In 2010, The Economist wrote about El-Ali's case and explained how the state demanded to know whether El-Ali asked the buyer about his previous arrests for drunk driving, "as if that were a car dealer's responsibility." The state also demanded a sheaf of irrelevant documents, such as bank and tax records for the previous two years.

"Mr Ali's lawyer, Scott Bullock, argues that this is 'clearly designed to intimidate' Mr Ali into giving up," The Economist wrote.

El-Ali dropped the innocent owner argument, Willett went on, "because it placed the burden of proof on him, not the government, and he believed that requiring him to prove his innocence was unconstitutional."

Criminals enjoy a presumption of innocence, Willett said, but property owners do not.

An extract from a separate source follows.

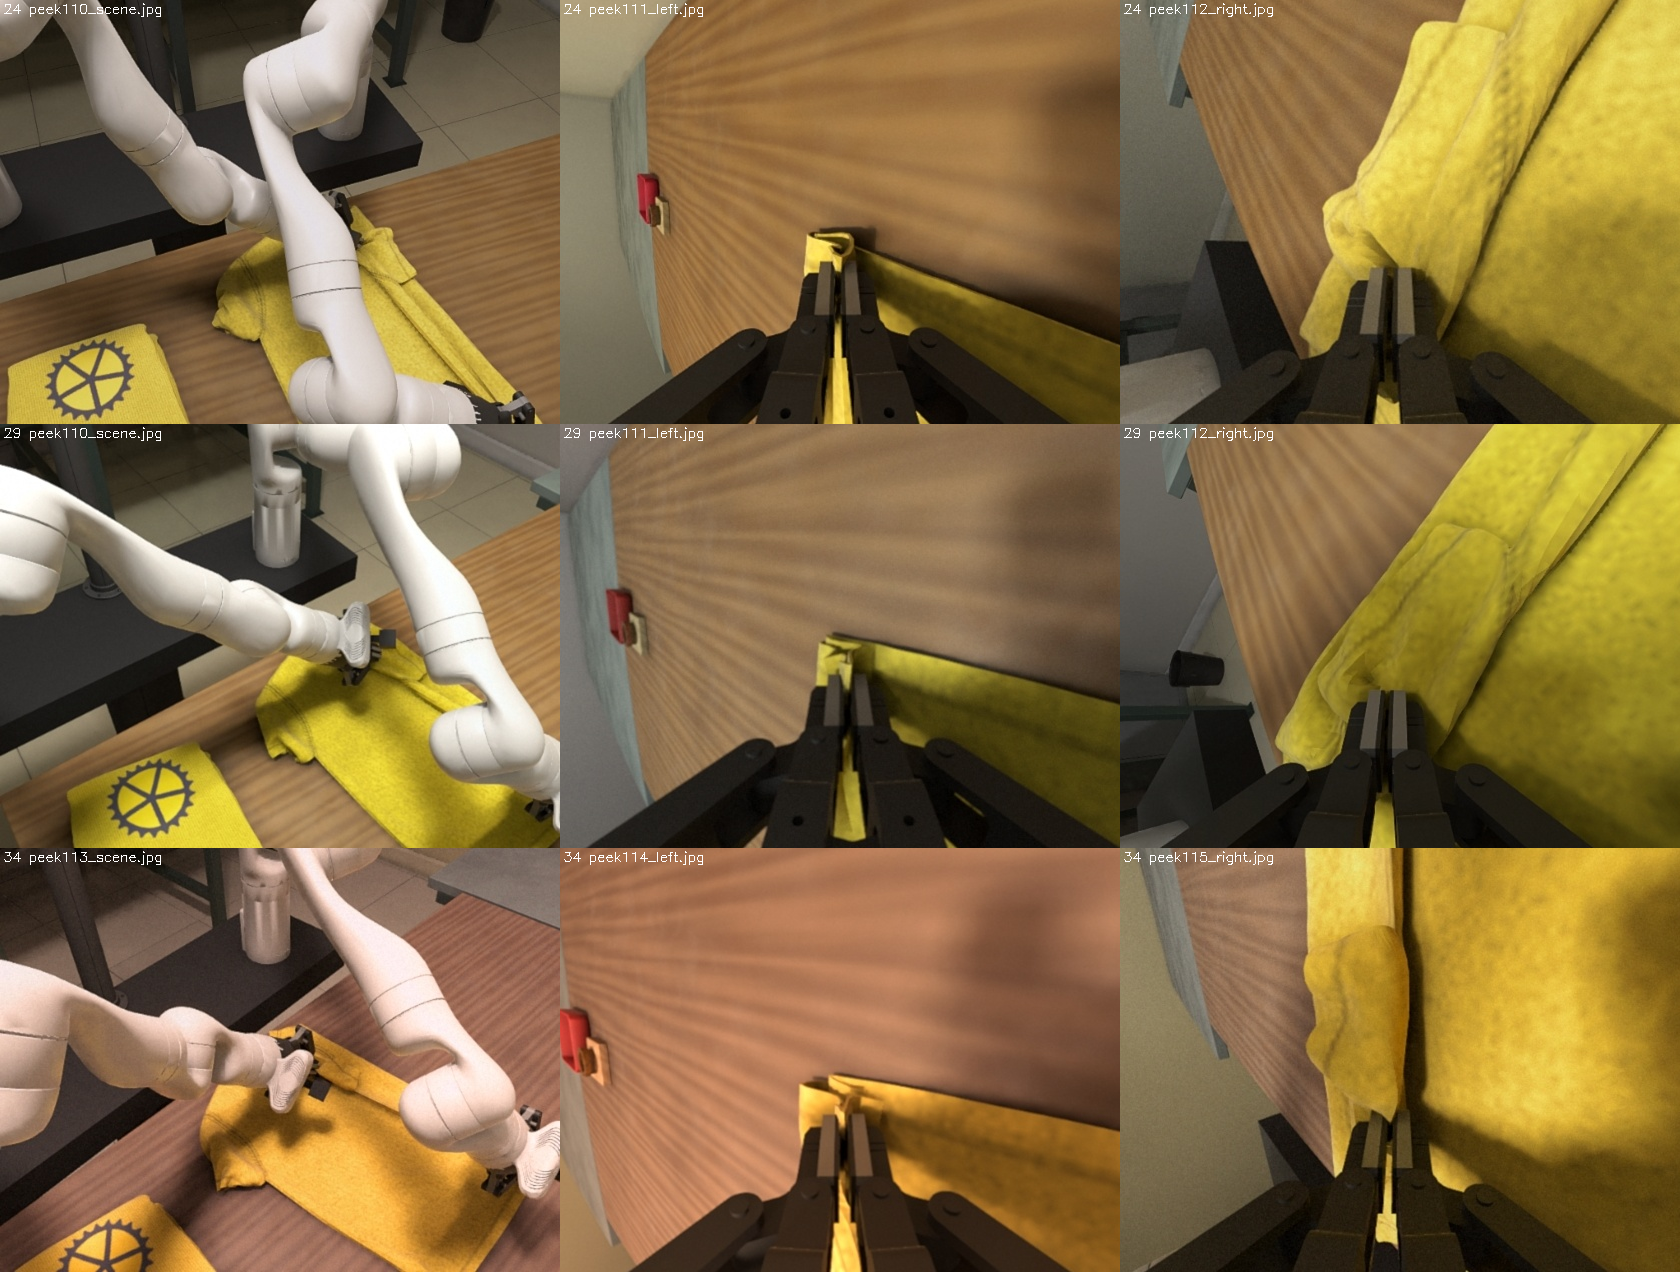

Combine this with the increasing dependence on asset forfeitures for government revenue and we have a system ripe for abuse.

"Unsurprisingly, civil forfeiture, once focused on the illicit goodies of rich drug dealers, now disproportionately ensnares those least capable of protecting themselves, poor Texans who usually capitulate without a fight because mounting a defense is too costly," Willett said.

Quoting Olmstead v. United States, a 1928 U.S. Supreme Court case, Willett warned, "Experience should teach us to be most on our guard to protect liberty when the government's purposes are beneficient."

He then cited a 2008 McClatchy article about a Bureau of Alcohol, Tobacco, Firearms and Explosives contract bid for 2,000 toolkits to be inscribed with "Always Think Forfeiture." This play on the agency's initials led to a cancellation of the order after it was embarrassed in the press.

"But it underscored the government's alarming focus on enriching itself by seizing private property," Willett said.

Willett wanted the court to review El-Ali's case. arguing it should try to set some constitutional baseline that would shift the burden of proof a little more in favor of John Q. Public. Realizing that wasn't going to happen, he closed by urging the Legislature "to contemplate anew how Texas law treats its citizens."

Justice Jeffrey Boyd, speaking for the majority, wrote a response to Willett's dissent.

"Courts resolve cases, not just issues, and this case presents a particularly poor opportunity to resolve the issues that disturb the dissent," Boyd said.

El-Ali bears a difficult burden, Boyd noted, because the petitioner abandoned the innocent owner defense in trial court and did not again try to rely on it until his appeal.

"The state contends that, by abandoning any reliance on article 59.02(c), Ali has mooted, and now lacks standing to assert, any challenge to that article's constitutionality," Boyd observed.

"So we are left in this case with either overruling Richards or distinguishing it based on a statutory provision upon which the petitioner intentionally does not rely. Although I share the court's desire that the state not become like old Mother England, I'm not convinced that, in this case, we should consider either option," Boyd concluded.